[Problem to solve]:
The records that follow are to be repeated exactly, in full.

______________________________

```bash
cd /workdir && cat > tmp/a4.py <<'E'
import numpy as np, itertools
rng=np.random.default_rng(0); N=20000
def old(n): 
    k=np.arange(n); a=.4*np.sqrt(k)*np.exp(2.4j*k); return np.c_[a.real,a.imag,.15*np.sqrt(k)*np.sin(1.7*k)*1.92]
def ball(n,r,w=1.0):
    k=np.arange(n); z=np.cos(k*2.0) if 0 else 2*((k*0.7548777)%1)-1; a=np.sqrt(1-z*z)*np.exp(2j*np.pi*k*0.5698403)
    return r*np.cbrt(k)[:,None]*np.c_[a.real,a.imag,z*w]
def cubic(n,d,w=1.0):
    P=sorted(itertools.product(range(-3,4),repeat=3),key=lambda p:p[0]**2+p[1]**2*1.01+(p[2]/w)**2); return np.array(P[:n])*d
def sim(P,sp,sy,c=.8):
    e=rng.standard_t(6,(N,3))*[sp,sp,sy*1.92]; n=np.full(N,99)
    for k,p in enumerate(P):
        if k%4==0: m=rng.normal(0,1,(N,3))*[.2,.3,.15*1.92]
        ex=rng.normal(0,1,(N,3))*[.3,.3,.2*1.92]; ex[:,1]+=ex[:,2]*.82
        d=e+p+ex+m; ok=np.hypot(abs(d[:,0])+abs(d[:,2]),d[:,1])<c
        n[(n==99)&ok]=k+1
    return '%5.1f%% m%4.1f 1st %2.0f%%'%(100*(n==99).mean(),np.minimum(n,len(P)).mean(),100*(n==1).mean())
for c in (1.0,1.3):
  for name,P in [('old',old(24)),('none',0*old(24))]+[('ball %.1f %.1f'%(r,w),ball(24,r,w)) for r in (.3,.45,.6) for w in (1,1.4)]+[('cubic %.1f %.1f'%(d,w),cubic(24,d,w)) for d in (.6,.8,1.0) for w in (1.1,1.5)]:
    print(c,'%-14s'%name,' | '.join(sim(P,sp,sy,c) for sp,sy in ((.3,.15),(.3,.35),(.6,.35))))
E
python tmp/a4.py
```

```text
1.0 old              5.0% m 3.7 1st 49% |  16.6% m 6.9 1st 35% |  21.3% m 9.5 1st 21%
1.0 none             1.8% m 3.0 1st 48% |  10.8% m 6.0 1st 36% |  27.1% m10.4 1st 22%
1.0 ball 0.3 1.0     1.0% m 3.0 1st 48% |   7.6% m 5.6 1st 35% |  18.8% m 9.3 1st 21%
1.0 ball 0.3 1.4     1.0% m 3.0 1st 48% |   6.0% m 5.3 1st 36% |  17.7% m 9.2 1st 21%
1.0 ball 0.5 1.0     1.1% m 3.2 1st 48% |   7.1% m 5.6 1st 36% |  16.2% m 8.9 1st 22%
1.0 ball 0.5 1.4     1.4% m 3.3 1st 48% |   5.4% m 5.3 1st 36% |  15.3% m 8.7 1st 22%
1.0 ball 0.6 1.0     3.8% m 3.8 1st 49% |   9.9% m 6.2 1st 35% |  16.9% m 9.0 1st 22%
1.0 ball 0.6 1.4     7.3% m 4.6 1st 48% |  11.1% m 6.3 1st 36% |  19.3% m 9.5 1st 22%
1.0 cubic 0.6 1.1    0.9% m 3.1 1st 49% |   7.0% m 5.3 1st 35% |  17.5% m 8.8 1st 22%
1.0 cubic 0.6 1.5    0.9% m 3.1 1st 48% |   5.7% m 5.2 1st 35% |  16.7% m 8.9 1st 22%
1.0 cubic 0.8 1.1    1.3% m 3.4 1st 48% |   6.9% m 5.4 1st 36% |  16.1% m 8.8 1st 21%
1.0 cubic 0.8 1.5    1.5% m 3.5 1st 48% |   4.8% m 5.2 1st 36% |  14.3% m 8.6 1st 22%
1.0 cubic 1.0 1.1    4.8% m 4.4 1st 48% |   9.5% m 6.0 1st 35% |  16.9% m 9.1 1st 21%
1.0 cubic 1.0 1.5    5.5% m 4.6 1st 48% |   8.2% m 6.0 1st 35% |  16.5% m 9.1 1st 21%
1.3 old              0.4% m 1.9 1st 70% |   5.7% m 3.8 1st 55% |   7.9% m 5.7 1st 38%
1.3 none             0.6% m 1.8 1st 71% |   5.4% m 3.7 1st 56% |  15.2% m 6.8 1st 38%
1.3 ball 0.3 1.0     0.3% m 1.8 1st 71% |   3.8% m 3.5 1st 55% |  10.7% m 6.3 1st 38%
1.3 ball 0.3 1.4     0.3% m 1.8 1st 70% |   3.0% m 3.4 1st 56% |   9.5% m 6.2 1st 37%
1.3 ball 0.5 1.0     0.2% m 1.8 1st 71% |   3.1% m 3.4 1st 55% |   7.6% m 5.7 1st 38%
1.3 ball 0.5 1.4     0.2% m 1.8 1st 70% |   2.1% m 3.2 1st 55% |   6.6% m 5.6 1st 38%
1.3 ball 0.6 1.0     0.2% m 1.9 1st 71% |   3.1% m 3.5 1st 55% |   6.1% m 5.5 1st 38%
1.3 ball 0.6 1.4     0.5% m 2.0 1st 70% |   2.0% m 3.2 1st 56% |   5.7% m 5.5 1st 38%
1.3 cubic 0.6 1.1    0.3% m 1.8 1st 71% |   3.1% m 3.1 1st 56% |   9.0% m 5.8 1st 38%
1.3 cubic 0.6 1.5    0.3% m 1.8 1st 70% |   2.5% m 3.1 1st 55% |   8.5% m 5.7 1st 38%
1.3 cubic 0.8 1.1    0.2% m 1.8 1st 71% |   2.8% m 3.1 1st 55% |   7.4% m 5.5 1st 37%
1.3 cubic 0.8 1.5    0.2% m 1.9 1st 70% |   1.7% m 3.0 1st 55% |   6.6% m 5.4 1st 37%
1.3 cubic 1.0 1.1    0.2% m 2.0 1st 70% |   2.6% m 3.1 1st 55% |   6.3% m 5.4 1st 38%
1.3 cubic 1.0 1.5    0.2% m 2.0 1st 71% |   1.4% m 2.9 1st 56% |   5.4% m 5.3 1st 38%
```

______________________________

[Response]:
```bash
cd /workdir && cat > tmp/a4.py <<'E'
import numpy as np, itertools
rng=np.random.default_rng(0); N=20000
def old(n): 
    k=np.arange(n); a=.4*np.sqrt(k)*np.exp(2.4j*k); return np.c_[a.real,a.imag,.15*np.sqrt(k)*np.sin(1.7*k)*1.92]
def ball(n,r,w=1.0):
    k=np.arange(n); z=np.cos(k*2.0) if 0 else 2*((k*0.7548777)%1)-1; a=np.sqrt(1-z*z)*np.exp(2j*np.pi*k*0.5698403)
    return r*np.cbrt(k)[:,None]*np.c_[a.real,a.imag,z*w]
def cubic(n,d,w=1.0):
    P=sorted(itertools.product(range(-3,4),repeat=3),key=lambda p:p[0]**2+p[1]**2*1.01+(p[2]/w)**2); return np.array(P[:n])*d
def sim(P,sp,sy,c=.8):
    e=rng.standard_t(6,(N,3))*[sp,sp,sy*1.92]; n=np.full(N,99)
    for k,p in enumerate(P):
        if k%4==0: m=rng.normal(0,1,(N,3))*[.2,.3,.15*1.92]
        ex=rng.normal(0,1,(N,3))*[.3,.3,.2*1.92]; ex[:,1]+=ex[:,2]*.82
        d=e+p+ex+m; ok=np.hypot(abs(d[:,0])+abs(d[:,2]),d[:,1])<c
        n[(n==99)&ok]=k+1
    return '%5.1f%% m%4.1f 1st %2.0f%%'%(100*(n==99).mean(),np.minimum(n,len(P)).mean(),100*(n==1).mean())
for c in (1.0,1.3):
  for name,P in [('old',old(24)),('none',0*old(24))]+[('ball %.1f %.1f'%(r,w),ball(24,r,w)) for r in (.3,.45,.6) for w in (1,1.4)]+[('cubic %.1f %.1f'%(d,w),cubic(24,d,w)) for d in (.6,.8,1.0) for w in (1.1,1.5)]:
    print(c,'%-14s'%name,' | '.join(sim(P,sp,sy,c) for sp,sy in ((.3,.15),(.3,.35),(.6,.35))))
E
python tmp/a4.py
```

```text
1.0 old              5.0% m 3.7 1st 49% |  16.6% m 6.9 1st 35% |  21.3% m 9.5 1st 21%
1.0 none             1.8% m 3.0 1st 48% |  10.8% m 6.0 1st 36% |  27.1% m10.4 1st 22%
1.0 ball 0.3 1.0     1.0% m 3.0 1st 48% |   7.6% m 5.6 1st 35% |  18.8% m 9.3 1st 21%
1.0 ball 0.3 1.4     1.0% m 3.0 1st 48% |   6.0% m 5.3 1st 36% |  17.7% m 9.2 1st 21%
1.0 ball 0.5 1.0     1.1% m 3.2 1st 48% |   7.1% m 5.6 1st 36% |  16.2% m 8.9 1st 22%
1.0 ball 0.5 1.4     1.4% m 3.3 1st 48% |   5.4% m 5.3 1st 36% |  15.3% m 8.7 1st 22%
1.0 ball 0.6 1.0     3.8% m 3.8 1st 49% |   9.9% m 6.2 1st 35% |  16.9% m 9.0 1st 22%
1.0 ball 0.6 1.4     7.3% m 4.6 1st 48% |  11.1% m 6.3 1st 36% |  19.3% m 9.5 1st 22%
1.0 cubic 0.6 1.1    0.9% m 3.1 1st 49% |   7.0% m 5.3 1st 35% |  17.5% m 8.8 1st 22%
1.0 cubic 0.6 1.5    0.9% m 3.1 1st 48% |   5.7% m 5.2 1st 35% |  16.7% m 8.9 1st 22%
1.0 cubic 0.8 1.1    1.3% m 3.4 1st 48% |   6.9% m 5.4 1st 36% |  16.1% m 8.8 1st 21%
1.0 cubic 0.8 1.5    1.5% m 3.5 1st 48% |   4.8% m 5.2 1st 36% |  14.3% m 8.6 1st 22%
1.0 cubic 1.0 1.1    4.8% m 4.4 1st 48% |   9.5% m 6.0 1st 35% |  16.9% m 9.1 1st 21%
1.0 cubic 1.0 1.5    5.5% m 4.6 1st 48% |   8.2% m 6.0 1st 35% |  16.5% m 9.1 1st 21%
1.3 old              0.4% m 1.9 1st 70% |   5.7% m 3.8 1st 55% |   7.9% m 5.7 1st 38%
1.3 none             0.6% m 1.8 1st 71% |   5.4% m 3.7 1st 56% |  15.2% m 6.8 1st 38%
1.3 ball 0.3 1.0     0.3% m 1.8 1st 71% |   3.8% m 3.5 1st 55% |  10.7% m 6.3 1st 38%
1.3 ball 0.3 1.4     0.3% m 1.8 1st 70% |   3.0% m 3.4 1st 56% |   9.5% m 6.2 1st 37%
1.3 ball 0.5 1.0     0.2% m 1.8 1st 71% |   3.1% m 3.4 1st 55% |   7.6% m 5.7 1st 38%
1.3 ball 0.5 1.4     0.2% m 1.8 1st 70% |   2.1% m 3.2 1st 55% |   6.6% m 5.6 1st 38%
1.3 ball 0.6 1.0     0.2% m 1.9 1st 71% |   3.1% m 3.5 1st 55% |   6.1% m 5.5 1st 38%
1.3 ball 0.6 1.4     0.5% m 2.0 1st 70% |   2.0% m 3.2 1st 56% |   5.7% m 5.5 1st 38%
1.3 cubic 0.6 1.1    0.3% m 1.8 1st 71% |   3.1% m 3.1 1st 56% |   9.0% m 5.8 1st 38%
1.3 cubic 0.6 1.5    0.3% m 1.8 1st 70% |   2.5% m 3.1 1st 55% |   8.5% m 5.7 1st 38%
1.3 cubic 0.8 1.1    0.2% m 1.8 1st 71% |   2.8% m 3.1 1st 55% |   7.4% m 5.5 1st 37%
1.3 cubic 0.8 1.5    0.2% m 1.9 1st 70% |   1.7% m 3.0 1st 55% |   6.6% m 5.4 1st 37%
1.3 cubic 1.0 1.1    0.2% m 2.0 1st 70% |   2.6% m 3.1 1st 55% |   6.3% m 5.4 1st 38%
1.3 cubic 1.0 1.5    0.2% m 2.0 1st 71% |   1.4% m 2.9 1st 56% |   5.4% m 5.3 1st 38%
```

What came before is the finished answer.